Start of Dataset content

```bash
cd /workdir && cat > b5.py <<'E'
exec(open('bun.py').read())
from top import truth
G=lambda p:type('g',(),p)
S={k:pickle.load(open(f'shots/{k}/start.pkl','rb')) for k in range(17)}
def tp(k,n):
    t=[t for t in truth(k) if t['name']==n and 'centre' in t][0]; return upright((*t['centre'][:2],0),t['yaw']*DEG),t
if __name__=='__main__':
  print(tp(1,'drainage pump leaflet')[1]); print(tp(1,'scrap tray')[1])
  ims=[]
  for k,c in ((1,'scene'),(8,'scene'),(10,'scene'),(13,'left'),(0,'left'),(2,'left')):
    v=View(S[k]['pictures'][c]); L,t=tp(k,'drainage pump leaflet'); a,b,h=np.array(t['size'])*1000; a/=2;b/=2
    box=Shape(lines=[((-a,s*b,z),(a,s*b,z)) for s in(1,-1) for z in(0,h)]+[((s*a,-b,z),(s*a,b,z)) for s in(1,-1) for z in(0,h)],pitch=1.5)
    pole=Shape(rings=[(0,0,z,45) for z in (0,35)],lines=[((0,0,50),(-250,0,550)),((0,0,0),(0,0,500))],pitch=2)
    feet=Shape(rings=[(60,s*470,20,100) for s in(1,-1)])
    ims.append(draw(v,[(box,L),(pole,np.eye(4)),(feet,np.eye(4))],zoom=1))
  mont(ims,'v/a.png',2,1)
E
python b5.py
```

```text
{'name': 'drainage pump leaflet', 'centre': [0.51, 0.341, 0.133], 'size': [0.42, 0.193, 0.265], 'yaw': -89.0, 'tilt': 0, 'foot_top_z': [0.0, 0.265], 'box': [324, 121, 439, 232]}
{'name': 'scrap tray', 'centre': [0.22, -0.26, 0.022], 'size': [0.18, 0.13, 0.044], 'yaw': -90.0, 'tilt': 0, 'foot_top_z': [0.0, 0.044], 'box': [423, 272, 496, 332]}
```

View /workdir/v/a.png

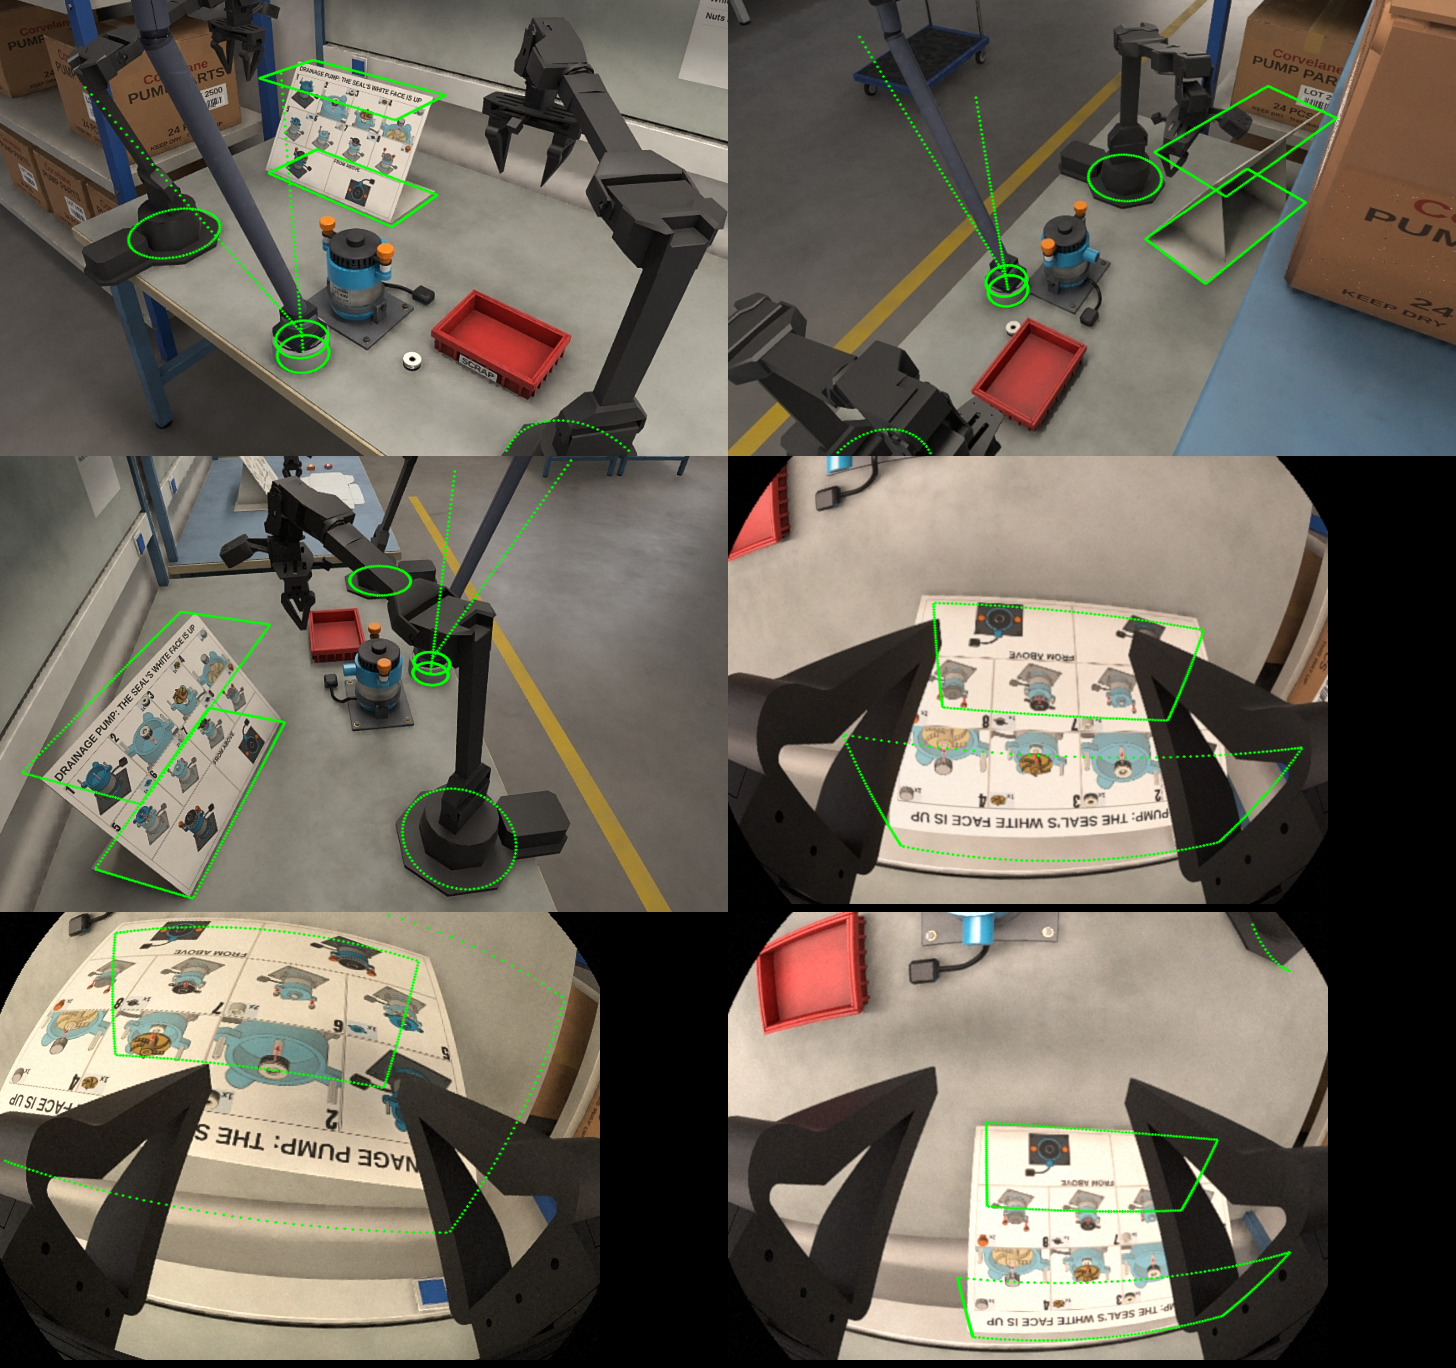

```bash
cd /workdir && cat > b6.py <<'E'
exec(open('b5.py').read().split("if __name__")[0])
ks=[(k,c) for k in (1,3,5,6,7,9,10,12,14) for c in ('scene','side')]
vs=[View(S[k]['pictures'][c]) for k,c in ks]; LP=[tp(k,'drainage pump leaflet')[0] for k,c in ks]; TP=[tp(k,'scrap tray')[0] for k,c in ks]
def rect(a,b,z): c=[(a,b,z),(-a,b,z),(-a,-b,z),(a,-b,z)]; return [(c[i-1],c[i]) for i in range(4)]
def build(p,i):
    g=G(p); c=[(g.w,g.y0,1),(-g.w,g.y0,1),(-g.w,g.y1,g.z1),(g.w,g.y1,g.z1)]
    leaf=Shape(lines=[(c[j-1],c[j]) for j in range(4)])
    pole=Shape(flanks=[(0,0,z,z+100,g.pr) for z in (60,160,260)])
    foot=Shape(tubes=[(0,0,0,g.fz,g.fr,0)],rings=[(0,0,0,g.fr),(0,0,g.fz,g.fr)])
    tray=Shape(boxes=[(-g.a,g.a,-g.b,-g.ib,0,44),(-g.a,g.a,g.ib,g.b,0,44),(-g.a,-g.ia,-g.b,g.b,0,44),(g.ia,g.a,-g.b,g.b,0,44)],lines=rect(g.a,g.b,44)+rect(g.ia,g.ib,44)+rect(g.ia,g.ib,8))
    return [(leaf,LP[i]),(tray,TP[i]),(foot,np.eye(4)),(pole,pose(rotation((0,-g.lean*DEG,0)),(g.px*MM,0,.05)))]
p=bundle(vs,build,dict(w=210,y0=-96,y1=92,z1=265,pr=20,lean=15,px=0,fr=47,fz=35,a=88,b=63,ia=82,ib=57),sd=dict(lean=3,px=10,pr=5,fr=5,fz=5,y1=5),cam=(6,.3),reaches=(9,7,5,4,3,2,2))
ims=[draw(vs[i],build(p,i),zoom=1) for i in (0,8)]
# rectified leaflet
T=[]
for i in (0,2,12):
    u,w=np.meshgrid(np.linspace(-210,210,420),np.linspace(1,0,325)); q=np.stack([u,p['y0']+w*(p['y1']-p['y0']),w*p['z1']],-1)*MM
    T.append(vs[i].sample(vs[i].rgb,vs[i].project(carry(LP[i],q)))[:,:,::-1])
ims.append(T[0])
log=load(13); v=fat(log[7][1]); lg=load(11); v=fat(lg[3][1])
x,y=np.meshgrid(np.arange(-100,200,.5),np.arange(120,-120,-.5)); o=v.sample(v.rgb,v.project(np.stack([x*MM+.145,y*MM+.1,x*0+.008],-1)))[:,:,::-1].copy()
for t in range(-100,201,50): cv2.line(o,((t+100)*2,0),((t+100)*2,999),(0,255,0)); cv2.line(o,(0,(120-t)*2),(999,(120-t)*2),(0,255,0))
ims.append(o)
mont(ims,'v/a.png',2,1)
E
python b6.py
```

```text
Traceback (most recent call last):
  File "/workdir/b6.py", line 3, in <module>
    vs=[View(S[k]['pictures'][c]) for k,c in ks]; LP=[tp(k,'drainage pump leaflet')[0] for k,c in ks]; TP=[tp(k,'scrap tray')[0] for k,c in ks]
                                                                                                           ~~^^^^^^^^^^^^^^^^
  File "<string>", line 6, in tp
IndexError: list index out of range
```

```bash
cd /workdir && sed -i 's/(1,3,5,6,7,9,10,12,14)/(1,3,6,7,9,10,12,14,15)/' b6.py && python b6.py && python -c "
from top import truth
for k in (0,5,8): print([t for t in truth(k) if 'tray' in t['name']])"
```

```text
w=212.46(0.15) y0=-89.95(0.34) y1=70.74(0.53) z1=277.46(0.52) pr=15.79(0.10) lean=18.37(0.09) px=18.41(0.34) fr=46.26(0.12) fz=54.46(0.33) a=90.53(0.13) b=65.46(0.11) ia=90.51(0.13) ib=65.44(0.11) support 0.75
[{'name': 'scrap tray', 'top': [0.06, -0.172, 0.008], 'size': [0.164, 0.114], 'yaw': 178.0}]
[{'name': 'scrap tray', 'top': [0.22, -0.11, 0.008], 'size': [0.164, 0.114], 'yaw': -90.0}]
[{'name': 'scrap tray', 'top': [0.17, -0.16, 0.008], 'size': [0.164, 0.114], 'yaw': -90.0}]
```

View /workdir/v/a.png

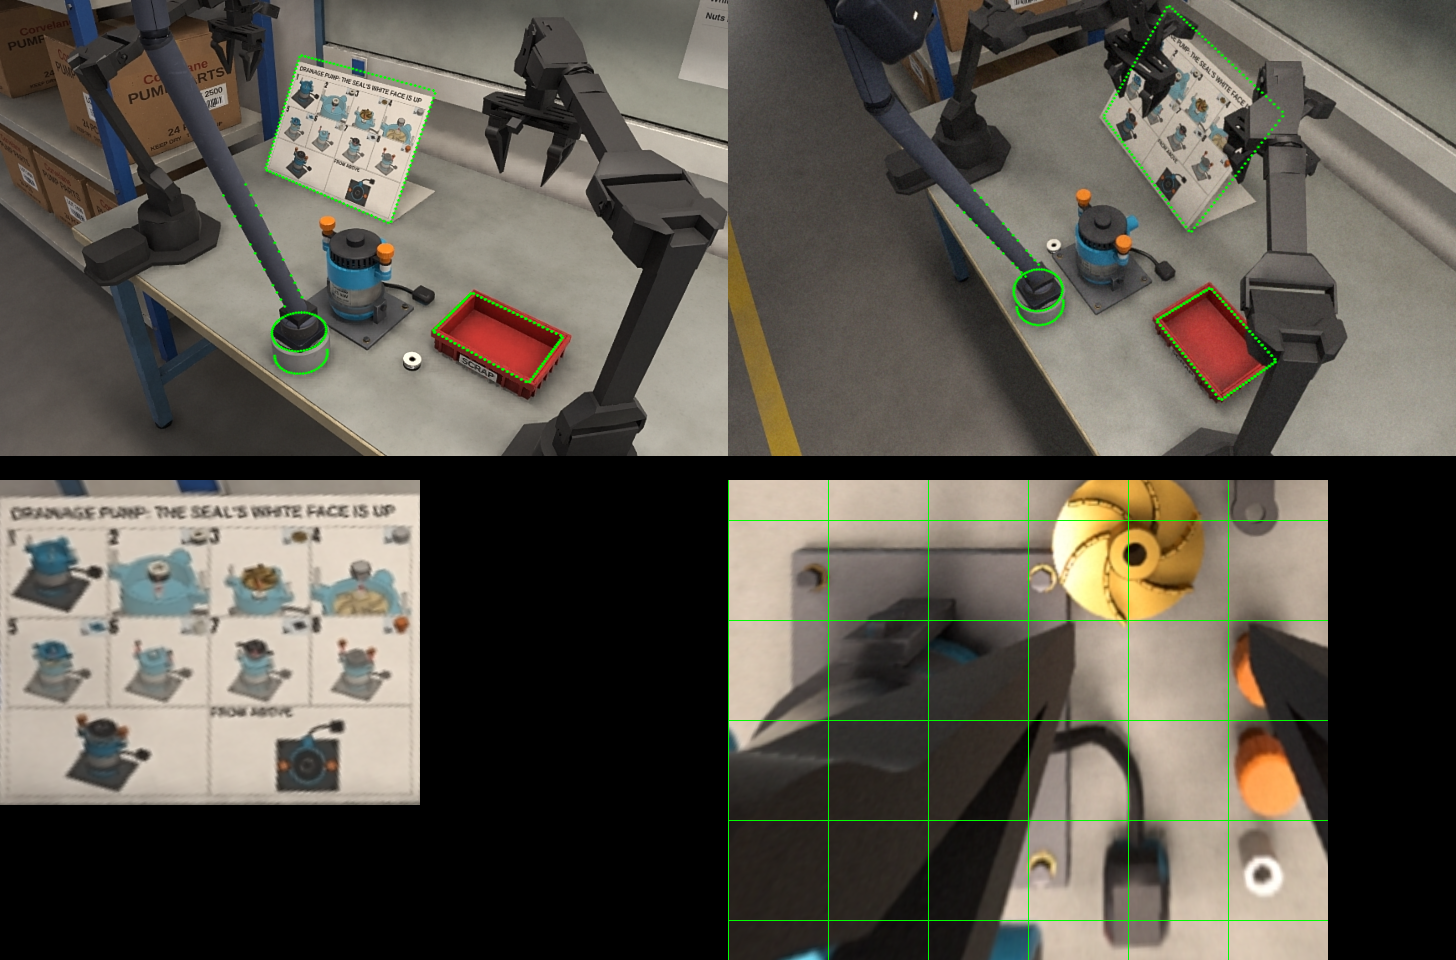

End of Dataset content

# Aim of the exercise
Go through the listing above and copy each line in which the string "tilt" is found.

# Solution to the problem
{'name': 'drainage pump leaflet', 'centre': [0.51, 0.341, 0.133], 'size': [0.42, 0.193, 0.265], 'yaw': -89.0, 'tilt': 0, 'foot_top_z': [0.0, 0.265], 'box': [324, 121, 439, 232]}
{'name': 'scrap tray', 'centre': [0.22, -0.26, 0.022], 'size': [0.18, 0.13, 0.044], 'yaw': -90.0, 'tilt': 0, 'foot_top_z': [0.0, 0.044], 'box': [423, 272, 496, 332]}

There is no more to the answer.